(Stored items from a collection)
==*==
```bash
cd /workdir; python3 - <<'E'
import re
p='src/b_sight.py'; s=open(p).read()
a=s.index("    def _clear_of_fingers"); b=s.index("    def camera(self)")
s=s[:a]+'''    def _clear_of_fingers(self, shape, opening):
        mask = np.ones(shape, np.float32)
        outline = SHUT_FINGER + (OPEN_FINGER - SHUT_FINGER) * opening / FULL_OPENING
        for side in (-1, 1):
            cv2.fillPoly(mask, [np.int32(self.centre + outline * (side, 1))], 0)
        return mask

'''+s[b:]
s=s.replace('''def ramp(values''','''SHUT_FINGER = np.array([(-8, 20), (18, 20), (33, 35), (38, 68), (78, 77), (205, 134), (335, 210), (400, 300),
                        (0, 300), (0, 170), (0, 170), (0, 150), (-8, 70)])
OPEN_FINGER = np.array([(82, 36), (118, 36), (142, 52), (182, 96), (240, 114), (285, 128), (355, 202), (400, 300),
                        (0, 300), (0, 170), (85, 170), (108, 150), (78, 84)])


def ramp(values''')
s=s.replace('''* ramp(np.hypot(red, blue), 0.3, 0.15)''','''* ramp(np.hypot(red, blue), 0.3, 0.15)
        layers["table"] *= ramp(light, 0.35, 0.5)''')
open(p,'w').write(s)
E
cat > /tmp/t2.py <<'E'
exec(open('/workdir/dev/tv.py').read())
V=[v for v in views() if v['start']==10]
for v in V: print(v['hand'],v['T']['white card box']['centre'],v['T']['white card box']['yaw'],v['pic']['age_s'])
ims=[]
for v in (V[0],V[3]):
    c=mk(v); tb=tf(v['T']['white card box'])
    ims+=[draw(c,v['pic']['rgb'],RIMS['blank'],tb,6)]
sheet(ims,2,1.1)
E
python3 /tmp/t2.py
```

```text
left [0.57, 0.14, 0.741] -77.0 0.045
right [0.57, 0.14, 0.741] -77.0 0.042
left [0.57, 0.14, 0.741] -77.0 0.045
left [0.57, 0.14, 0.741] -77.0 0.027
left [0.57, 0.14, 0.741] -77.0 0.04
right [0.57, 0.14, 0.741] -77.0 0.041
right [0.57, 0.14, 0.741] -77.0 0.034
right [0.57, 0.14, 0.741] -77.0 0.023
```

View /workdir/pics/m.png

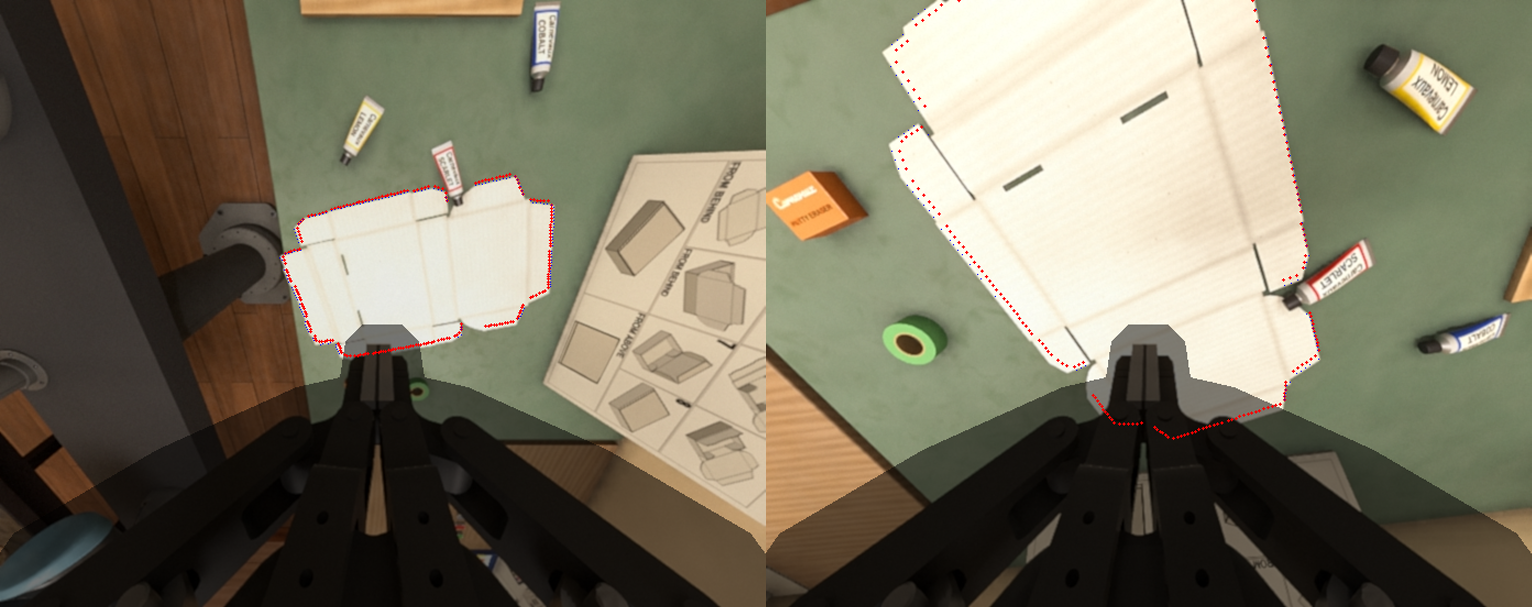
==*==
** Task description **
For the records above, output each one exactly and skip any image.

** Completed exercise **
```bash
cd /workdir; python3 - <<'E'
import re
p='src/b_sight.py'; s=open(p).read()
a=s.index("    def _clear_of_fingers"); b=s.index("    def camera(self)")
s=s[:a]+'''    def _clear_of_fingers(self, shape, opening):
        mask = np.ones(shape, np.float32)
        outline = SHUT_FINGER + (OPEN_FINGER - SHUT_FINGER) * opening / FULL_OPENING
        for side in (-1, 1):
            cv2.fillPoly(mask, [np.int32(self.centre + outline * (side, 1))], 0)
        return mask

'''+s[b:]
s=s.replace('''def ramp(values''','''SHUT_FINGER = np.array([(-8, 20), (18, 20), (33, 35), (38, 68), (78, 77), (205, 134), (335, 210), (400, 300),
                        (0, 300), (0, 170), (0, 170), (0, 150), (-8, 70)])
OPEN_FINGER = np.array([(82, 36), (118, 36), (142, 52), (182, 96), (240, 114), (285, 128), (355, 202), (400, 300),
                        (0, 300), (0, 170), (85, 170), (108, 150), (78, 84)])


def ramp(values''')
s=s.replace('''* ramp(np.hypot(red, blue), 0.3, 0.15)''','''* ramp(np.hypot(red, blue), 0.3, 0.15)
        layers["table"] *= ramp(light, 0.35, 0.5)''')
open(p,'w').write(s)
E
cat > /tmp/t2.py <<'E'
exec(open('/workdir/dev/tv.py').read())
V=[v for v in views() if v['start']==10]
for v in V: print(v['hand'],v['T']['white card box']['centre'],v['T']['white card box']['yaw'],v['pic']['age_s'])
ims=[]
for v in (V[0],V[3]):
    c=mk(v); tb=tf(v['T']['white card box'])
    ims+=[draw(c,v['pic']['rgb'],RIMS['blank'],tb,6)]
sheet(ims,2,1.1)
E
python3 /tmp/t2.py
```

```text
left [0.57, 0.14, 0.741] -77.0 0.045
right [0.57, 0.14, 0.741] -77.0 0.042
left [0.57, 0.14, 0.741] -77.0 0.045
left [0.57, 0.14, 0.741] -77.0 0.027
left [0.57, 0.14, 0.741] -77.0 0.04
right [0.57, 0.14, 0.741] -77.0 0.041
right [0.57, 0.14, 0.741] -77.0 0.034
right [0.57, 0.14, 0.741] -77.0 0.023
```

View /workdir/pics/m.png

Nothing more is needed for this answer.